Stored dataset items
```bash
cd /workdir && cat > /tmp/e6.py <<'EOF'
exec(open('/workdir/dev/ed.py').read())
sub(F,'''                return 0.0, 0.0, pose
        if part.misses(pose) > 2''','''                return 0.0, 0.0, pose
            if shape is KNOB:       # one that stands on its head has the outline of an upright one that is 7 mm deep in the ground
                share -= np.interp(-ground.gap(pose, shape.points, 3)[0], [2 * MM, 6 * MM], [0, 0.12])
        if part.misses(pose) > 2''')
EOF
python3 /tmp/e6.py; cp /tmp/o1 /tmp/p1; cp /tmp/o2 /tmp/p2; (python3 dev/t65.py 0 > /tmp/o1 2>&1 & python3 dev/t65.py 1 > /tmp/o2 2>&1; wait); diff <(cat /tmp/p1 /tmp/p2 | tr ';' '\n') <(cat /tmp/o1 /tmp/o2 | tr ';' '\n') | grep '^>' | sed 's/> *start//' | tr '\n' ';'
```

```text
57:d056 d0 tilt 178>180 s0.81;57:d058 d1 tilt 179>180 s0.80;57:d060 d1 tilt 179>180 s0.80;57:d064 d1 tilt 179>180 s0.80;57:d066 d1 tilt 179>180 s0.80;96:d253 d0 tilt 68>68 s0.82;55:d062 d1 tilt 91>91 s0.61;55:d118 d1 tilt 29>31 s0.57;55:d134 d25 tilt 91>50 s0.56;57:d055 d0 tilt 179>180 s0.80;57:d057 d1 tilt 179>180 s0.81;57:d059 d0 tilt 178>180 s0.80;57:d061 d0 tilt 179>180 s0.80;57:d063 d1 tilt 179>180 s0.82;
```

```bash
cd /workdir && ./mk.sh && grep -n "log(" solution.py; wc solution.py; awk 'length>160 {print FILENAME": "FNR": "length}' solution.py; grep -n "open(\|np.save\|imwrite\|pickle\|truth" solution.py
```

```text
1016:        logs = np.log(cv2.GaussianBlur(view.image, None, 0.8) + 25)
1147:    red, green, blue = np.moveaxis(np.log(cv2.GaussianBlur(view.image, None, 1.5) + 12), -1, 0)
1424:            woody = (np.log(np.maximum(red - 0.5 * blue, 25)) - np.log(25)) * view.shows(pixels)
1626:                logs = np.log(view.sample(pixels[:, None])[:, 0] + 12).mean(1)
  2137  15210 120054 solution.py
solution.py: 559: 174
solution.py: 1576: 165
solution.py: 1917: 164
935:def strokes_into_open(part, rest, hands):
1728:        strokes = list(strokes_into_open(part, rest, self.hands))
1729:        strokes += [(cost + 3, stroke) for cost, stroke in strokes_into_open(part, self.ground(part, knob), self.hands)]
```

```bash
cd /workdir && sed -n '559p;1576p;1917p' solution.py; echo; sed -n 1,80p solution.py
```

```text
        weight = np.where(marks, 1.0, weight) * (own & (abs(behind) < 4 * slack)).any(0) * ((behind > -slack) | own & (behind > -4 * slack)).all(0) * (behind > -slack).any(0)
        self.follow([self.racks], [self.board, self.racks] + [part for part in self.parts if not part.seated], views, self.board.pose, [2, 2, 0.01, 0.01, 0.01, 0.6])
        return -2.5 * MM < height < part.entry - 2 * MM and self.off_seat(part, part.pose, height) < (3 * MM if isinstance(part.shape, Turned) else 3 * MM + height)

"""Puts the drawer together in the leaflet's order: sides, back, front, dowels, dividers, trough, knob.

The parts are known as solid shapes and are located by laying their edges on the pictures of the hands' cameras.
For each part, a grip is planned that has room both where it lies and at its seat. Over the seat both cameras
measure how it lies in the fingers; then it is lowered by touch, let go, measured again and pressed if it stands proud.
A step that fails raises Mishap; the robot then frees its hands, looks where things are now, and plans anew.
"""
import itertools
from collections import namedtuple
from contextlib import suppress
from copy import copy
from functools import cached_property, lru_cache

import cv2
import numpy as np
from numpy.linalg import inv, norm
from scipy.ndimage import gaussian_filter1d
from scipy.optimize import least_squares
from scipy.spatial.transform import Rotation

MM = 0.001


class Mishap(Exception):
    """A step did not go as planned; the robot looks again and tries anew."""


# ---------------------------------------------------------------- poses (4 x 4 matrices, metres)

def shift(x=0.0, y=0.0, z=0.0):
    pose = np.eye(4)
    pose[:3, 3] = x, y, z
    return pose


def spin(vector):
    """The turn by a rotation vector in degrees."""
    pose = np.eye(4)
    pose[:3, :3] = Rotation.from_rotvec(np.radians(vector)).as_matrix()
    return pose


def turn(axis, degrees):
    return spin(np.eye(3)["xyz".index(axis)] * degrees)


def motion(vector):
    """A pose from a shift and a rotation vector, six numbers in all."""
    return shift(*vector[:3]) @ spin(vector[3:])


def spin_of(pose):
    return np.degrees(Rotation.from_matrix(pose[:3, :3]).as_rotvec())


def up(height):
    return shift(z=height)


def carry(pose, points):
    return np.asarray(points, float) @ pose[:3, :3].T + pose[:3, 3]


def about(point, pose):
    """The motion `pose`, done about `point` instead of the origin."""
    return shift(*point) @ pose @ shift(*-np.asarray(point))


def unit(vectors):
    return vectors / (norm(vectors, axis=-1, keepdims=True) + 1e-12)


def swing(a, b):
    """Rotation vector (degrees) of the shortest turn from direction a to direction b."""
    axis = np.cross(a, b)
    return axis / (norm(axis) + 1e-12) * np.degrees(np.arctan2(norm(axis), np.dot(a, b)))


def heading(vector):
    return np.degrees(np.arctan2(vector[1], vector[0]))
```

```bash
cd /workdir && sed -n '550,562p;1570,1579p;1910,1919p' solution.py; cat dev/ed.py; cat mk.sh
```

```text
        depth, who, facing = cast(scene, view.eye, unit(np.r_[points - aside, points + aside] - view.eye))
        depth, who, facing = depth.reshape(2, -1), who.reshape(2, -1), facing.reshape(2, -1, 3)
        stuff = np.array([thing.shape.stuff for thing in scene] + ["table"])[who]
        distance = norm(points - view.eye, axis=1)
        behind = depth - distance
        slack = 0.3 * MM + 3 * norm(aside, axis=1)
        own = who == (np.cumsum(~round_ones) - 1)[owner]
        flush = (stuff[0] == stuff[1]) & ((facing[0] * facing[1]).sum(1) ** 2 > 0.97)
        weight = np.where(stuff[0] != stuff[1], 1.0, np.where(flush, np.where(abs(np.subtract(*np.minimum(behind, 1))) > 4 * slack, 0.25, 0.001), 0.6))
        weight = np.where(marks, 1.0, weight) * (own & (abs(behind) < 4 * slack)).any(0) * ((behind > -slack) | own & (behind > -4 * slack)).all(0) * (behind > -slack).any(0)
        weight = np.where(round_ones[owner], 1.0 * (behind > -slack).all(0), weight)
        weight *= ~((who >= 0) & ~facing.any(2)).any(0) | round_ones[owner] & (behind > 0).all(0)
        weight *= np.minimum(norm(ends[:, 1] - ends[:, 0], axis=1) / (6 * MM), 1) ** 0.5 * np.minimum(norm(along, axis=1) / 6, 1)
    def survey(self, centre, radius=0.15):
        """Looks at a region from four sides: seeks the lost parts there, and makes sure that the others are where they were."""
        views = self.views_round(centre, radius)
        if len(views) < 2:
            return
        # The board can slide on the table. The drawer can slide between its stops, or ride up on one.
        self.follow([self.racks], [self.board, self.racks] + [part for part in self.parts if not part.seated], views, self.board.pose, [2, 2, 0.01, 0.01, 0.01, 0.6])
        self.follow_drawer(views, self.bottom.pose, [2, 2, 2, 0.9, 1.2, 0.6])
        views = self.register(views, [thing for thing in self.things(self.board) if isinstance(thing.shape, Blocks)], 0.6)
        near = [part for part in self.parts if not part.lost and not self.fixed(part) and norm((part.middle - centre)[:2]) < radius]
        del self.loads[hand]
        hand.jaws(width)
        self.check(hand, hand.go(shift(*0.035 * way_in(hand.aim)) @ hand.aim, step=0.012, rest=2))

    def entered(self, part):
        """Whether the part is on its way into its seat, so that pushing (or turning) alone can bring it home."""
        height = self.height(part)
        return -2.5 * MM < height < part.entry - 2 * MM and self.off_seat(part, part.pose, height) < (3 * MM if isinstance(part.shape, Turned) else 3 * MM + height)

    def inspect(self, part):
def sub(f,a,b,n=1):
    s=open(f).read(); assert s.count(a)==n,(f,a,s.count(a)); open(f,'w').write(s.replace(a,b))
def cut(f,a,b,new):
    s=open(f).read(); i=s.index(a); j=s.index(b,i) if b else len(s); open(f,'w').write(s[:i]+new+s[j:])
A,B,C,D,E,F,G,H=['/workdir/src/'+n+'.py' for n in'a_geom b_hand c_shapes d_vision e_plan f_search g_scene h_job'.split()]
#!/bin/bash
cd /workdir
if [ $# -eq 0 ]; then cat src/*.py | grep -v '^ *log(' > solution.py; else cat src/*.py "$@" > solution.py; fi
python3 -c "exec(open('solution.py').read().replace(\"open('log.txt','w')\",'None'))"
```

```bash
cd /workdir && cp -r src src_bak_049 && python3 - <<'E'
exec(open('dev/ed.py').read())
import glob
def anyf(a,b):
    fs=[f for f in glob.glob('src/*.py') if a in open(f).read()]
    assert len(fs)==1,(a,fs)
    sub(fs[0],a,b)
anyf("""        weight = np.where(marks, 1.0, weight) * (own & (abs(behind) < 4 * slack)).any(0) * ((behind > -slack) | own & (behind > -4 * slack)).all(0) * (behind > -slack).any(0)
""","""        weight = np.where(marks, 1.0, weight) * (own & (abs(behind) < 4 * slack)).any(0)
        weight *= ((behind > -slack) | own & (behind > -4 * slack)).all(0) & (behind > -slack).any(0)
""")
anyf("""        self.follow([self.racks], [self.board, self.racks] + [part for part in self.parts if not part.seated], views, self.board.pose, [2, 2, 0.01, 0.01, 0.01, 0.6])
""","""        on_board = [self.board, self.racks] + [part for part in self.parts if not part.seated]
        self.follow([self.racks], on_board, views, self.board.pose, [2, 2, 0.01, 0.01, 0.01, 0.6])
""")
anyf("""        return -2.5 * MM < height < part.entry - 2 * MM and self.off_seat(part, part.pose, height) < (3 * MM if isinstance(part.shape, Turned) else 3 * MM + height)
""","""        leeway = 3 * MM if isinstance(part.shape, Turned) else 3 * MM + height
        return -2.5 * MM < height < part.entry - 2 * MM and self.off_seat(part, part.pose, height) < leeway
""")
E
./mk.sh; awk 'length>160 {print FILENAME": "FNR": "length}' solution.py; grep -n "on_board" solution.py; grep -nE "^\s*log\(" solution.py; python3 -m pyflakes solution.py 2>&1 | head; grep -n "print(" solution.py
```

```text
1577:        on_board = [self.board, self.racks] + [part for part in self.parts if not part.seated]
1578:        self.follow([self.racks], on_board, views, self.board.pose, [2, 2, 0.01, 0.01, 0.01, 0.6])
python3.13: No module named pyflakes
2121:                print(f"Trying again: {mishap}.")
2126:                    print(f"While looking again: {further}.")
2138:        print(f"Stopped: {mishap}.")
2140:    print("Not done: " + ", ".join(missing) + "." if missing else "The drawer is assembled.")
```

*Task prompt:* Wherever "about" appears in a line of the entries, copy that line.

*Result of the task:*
def about(point, pose):
    """The motion `pose`, done about `point` instead of the origin."""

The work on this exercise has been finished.